Can tesamorelin reduce liver fat?

In the JAMA HIV trial it produced a net -2.9% reduction in hepatic fat fraction (P=0.003) [3], and a 2026 meta-analysis reported a pooled hepatic-fat reduction of -4.28% [15]. Those reductions were studied in HIV-associated fatty liver, not in the general population.

Who responded, and what predicted it

A pooled analysis of two Phase 3 trials (543 tesamorelin versus 263 placebo) found the odds of reducing visceral fat below 140 cm2 were 3.9-fold greater with tesamorelin (95% CI 2.03-7.44); baseline metabolic syndrome, triglycerides above 1.7 mmol/L, and white race predicted response, with no predictors identifiable at 3 months [13]. A 2023 post-hoc analysis found the drug was equally effective at reducing visceral fat and waist circumference whether or not patients had dorsocervical fat accumulation (no significant subgroup difference, P=0.657) [14].

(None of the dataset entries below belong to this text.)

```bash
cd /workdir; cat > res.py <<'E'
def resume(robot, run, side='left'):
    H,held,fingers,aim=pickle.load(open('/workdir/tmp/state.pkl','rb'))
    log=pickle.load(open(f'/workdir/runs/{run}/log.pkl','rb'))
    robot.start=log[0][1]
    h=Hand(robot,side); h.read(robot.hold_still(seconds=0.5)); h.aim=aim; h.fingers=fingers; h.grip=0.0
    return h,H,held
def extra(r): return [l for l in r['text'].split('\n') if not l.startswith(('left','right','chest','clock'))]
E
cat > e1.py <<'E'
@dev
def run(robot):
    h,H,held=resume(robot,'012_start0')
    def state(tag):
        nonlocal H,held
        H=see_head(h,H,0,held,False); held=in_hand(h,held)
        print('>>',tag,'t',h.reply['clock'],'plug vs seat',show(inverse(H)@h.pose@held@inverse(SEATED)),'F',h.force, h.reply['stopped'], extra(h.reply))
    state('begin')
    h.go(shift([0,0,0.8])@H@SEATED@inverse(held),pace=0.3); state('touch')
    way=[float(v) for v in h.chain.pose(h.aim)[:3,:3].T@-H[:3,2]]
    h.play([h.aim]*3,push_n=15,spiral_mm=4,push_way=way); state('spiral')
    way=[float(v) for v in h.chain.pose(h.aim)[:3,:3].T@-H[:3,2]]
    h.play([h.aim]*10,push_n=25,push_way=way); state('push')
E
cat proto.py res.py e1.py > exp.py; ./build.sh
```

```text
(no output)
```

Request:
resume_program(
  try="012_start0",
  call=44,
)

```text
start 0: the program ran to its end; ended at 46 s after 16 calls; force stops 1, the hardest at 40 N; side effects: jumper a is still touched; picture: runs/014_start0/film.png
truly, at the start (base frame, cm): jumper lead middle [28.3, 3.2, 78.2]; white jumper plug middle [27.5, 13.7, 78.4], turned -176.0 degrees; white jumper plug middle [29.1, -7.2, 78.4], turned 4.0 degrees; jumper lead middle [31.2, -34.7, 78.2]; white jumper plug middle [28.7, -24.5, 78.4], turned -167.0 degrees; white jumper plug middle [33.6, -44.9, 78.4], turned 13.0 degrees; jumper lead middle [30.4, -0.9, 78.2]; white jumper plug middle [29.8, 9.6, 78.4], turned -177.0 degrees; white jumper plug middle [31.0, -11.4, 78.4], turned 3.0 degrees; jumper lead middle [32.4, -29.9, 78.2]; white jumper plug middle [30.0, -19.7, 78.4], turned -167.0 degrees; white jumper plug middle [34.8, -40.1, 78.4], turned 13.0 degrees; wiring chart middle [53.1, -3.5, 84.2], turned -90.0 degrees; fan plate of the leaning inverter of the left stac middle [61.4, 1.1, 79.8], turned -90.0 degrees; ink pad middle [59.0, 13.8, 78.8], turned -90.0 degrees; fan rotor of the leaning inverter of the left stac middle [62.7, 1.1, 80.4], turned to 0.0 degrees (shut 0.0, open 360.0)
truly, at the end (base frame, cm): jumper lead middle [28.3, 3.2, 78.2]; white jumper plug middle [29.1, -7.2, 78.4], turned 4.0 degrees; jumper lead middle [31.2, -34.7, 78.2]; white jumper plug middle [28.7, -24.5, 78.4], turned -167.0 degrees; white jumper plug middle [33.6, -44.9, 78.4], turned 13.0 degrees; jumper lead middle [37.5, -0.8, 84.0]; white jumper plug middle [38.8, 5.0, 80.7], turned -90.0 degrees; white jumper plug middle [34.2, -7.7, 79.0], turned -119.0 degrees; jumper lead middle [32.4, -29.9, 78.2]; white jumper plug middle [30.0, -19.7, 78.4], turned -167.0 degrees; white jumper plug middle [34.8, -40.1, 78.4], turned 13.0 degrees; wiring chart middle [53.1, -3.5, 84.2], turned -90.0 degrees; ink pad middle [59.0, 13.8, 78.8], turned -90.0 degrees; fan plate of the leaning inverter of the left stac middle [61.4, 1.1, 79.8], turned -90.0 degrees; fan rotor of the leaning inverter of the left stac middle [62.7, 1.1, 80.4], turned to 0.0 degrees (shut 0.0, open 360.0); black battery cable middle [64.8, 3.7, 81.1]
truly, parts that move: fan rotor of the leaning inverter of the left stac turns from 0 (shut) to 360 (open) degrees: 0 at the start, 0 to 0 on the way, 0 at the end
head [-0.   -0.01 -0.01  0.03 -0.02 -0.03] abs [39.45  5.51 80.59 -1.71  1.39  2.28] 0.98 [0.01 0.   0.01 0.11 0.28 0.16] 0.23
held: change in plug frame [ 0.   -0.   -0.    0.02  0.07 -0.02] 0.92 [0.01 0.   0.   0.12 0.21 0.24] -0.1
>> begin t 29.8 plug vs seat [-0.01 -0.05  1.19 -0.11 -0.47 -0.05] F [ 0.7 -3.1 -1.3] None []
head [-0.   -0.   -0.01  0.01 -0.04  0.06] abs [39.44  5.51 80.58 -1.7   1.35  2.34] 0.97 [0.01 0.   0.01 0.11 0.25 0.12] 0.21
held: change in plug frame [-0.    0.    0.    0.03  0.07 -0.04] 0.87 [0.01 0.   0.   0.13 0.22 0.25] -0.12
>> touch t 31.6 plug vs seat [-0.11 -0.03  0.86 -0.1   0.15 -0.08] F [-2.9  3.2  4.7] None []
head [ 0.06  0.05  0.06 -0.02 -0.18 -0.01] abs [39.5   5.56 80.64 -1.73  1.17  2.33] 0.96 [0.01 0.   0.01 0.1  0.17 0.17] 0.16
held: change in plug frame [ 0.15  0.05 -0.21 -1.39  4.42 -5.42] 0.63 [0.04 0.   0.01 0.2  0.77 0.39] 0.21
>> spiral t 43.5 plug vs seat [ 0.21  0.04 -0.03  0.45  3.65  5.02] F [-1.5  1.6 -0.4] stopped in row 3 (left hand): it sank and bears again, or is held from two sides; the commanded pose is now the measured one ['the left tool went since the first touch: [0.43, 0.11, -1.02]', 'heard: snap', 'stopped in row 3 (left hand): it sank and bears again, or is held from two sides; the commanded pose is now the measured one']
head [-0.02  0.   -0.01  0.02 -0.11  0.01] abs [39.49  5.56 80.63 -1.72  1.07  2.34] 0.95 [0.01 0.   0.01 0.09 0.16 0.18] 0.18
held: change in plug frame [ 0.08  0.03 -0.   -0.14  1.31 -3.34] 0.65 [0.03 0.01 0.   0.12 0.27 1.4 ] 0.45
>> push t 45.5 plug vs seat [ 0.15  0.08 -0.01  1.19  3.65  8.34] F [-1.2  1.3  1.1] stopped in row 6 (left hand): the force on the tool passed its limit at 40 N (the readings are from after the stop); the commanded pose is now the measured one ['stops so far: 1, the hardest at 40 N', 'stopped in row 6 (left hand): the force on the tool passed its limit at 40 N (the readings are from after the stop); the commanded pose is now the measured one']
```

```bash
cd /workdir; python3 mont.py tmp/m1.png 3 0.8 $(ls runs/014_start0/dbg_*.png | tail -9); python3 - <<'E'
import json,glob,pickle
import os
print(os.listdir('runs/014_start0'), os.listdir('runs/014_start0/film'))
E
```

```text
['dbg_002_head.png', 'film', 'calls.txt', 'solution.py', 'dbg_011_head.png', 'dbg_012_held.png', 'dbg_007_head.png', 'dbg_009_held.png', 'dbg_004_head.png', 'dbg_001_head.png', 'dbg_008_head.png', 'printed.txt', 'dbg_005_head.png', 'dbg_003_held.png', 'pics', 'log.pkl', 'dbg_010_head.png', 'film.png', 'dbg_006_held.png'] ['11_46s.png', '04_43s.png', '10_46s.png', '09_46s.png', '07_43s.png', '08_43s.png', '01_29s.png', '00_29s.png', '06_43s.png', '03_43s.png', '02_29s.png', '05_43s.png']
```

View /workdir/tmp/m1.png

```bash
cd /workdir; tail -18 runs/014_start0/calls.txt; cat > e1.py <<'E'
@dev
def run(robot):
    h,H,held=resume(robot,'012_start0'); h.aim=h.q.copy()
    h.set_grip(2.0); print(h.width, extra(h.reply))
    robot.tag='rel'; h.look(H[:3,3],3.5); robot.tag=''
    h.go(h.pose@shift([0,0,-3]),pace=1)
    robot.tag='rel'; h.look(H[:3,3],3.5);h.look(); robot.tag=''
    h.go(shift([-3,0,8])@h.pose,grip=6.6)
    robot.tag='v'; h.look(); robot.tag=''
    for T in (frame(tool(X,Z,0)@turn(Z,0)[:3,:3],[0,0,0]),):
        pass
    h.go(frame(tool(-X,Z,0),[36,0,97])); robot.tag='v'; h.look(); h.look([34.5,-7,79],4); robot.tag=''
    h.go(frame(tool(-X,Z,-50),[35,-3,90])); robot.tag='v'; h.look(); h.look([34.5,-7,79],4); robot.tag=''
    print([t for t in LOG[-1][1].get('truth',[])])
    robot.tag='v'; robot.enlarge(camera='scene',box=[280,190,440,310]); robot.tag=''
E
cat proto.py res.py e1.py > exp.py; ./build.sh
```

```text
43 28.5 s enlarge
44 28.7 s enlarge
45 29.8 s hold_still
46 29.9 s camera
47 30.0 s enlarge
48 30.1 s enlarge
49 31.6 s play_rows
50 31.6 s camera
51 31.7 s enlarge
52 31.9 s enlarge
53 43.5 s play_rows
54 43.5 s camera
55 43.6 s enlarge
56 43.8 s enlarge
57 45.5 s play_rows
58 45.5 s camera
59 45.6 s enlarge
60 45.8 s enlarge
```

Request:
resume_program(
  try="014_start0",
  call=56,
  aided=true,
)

What happens when you stop taking tesamorelin?

In the 52-week program, visceral fat reaccumulated upon discontinuation; the measured benefits were contingent on continued dosing [2]. The reduction was a maintained state, not a permanent remodeling — stopping reversed it within weeks.

Will tesamorelin help me lose belly fat?

In HIV-associated lipodystrophy, tesamorelin 2 mg/day reduced visceral abdominal fat by 15.2% at 26 weeks versus a 5.0% increase on placebo [1]. Efficacy outside that studied population is not established by large randomized trials.

Does tesamorelin burn belly fat?

It selectively reduced visceral (intra-abdominal) fat in HIV trials by stimulating GH/IGF-1-mediated lipolysis; subcutaneous fat and BMI generally changed little [1]. The effect targets deep abdominal fat rather than total body weight.

Does tesamorelin work for fat loss in non-HIV users?

Non-HIV human data are limited to a mechanistic study in healthy men, in which the compound augmented pulsatile GH release and raised IGF-1 over two weeks [4][10]. No large general-population fat-loss randomized trial has been completed, so non-HIV efficacy is mechanistically plausible but unestablished and off-label.